Les régions isolées rendent l’accès des travailleurs et travailleuses humanitaires difficiles car en plus de la distance, les routes et chemins ne sont pas forcément adaptés. À cela s’ajoutent les conditions climatiques qui peuvent aussi impacter les conditions de travail (fortes pluies ou à l’inverse forte chaleur, humidité etc.). L’isolement est aussi un aspect à prendre en compte car cela nécessite d’être en totale autonomie comme l’a souligné Jérémie. Et pour se préparer à toutes difficultés, il faut anticiper les scénarios possibles et à l’inverse accepter que des imprévus puissent se produire. Ce qui amène à faire preuve d’adaptabilité et de flexibilité en permanence.
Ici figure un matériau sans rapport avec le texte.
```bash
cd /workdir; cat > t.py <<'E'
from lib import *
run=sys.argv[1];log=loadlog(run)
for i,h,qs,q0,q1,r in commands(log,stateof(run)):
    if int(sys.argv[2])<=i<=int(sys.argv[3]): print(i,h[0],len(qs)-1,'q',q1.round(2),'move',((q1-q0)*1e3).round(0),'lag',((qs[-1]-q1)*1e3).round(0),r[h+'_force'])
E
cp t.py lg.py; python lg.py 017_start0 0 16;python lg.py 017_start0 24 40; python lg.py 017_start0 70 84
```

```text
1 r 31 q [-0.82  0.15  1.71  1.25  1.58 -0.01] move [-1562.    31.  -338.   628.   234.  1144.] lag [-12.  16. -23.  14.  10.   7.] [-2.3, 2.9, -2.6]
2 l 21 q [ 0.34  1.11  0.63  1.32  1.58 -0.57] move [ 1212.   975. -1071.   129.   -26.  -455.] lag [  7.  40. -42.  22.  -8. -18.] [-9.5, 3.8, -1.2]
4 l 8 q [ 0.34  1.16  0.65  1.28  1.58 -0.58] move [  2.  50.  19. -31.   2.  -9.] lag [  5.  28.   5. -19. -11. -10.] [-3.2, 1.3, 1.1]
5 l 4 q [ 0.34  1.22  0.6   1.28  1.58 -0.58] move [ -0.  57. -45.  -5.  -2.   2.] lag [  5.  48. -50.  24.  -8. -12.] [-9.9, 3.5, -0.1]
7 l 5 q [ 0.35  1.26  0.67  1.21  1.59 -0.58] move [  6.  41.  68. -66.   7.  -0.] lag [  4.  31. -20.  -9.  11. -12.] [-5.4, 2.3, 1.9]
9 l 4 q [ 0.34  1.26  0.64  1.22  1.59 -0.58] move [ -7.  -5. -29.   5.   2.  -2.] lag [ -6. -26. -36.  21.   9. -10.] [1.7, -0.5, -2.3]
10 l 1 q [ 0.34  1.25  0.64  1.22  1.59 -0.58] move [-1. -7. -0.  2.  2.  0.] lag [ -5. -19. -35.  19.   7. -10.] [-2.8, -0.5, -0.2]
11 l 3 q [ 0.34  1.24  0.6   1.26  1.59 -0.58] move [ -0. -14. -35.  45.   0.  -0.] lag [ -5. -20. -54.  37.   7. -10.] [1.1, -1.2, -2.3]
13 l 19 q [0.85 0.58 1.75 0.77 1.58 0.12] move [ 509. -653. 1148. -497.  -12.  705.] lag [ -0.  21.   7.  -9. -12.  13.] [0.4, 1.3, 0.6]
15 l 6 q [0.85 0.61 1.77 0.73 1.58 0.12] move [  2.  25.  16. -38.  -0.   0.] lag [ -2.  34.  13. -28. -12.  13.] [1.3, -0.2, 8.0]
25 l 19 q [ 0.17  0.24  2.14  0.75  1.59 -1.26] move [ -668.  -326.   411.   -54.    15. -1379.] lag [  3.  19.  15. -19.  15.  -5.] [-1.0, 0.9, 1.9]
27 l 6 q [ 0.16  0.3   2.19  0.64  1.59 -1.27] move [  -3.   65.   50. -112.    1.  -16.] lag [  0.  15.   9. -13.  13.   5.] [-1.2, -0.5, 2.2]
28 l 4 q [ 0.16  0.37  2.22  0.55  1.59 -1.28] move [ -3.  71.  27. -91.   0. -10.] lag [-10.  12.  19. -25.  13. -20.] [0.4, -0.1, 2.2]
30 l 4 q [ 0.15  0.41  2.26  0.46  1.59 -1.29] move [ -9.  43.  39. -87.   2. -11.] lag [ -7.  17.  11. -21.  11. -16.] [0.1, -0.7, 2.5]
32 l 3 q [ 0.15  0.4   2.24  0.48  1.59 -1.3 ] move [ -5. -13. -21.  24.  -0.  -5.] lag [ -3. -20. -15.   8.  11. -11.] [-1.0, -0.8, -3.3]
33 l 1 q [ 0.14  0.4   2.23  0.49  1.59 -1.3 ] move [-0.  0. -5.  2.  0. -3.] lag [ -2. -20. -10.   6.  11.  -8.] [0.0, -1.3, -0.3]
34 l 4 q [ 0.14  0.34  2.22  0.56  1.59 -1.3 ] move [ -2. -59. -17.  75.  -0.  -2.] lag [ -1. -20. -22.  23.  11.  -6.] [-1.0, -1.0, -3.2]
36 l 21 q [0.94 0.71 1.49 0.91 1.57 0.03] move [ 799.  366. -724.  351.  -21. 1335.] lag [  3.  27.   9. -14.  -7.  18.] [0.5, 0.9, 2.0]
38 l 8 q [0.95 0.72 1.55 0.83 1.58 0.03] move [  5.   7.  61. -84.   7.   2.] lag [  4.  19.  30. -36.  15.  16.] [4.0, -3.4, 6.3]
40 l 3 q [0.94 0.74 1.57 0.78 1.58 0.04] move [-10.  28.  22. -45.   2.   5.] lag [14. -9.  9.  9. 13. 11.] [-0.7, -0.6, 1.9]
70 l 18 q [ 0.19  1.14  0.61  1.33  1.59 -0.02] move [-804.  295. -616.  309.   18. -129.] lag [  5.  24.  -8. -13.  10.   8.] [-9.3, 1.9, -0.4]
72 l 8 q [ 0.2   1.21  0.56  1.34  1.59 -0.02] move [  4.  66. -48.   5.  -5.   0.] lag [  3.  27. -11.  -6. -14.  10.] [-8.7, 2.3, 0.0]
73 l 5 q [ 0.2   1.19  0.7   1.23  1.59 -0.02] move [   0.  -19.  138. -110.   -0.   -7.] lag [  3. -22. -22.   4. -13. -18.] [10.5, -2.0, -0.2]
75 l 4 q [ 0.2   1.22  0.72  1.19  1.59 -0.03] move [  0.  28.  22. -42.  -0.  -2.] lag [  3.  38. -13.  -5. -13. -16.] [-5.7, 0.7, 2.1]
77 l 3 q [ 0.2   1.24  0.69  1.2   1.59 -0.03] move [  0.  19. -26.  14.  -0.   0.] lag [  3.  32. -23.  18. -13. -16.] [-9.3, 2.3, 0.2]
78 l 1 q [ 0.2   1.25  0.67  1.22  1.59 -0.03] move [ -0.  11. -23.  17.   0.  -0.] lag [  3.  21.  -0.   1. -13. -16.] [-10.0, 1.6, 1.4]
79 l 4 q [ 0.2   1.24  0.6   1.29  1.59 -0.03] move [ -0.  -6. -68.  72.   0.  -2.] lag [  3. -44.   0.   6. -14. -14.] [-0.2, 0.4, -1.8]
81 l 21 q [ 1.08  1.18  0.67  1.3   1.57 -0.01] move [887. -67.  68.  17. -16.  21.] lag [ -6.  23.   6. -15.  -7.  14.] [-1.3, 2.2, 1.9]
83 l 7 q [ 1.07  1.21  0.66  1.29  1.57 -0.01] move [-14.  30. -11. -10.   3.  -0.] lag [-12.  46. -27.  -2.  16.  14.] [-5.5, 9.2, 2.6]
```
Travailler dans un contexte comme celui-ci nécessite, en plus de compétences professionnelles précises, des qualités humaines permettant une meilleure adaptabilité comme l’affirme Jérémie. Les travailleurs et travailleuses humanitaires se doivent de faire preuve de savoir-être pour prendre en compte les possibles différences culturelles dans leurs interventions. Ils doivent aussi être en capacité de travailler sous la pression et avec un rythme soutenu. D’autres difficultés s’ajoutent à cela comme le fait d’avoir un confort rudimentaire mais aussi peu d’heures de récupération entre les déplacements.

Autre point non abordé durant l’échange avec Jérémie, c’est la sécurité. Au-delà des conditions citées plus haut, les travailleurs et travailleuses humanitaires peuvent faire face à d’autres dangers liés à l’environnement : conflits armés, menaces et risque d’enlèvement etc. D’ailleurs, la journée mondiale du 19 août célèbre leur engagement et salue la mémoire de ceux qui ont perdu la vie au cours de leur mission.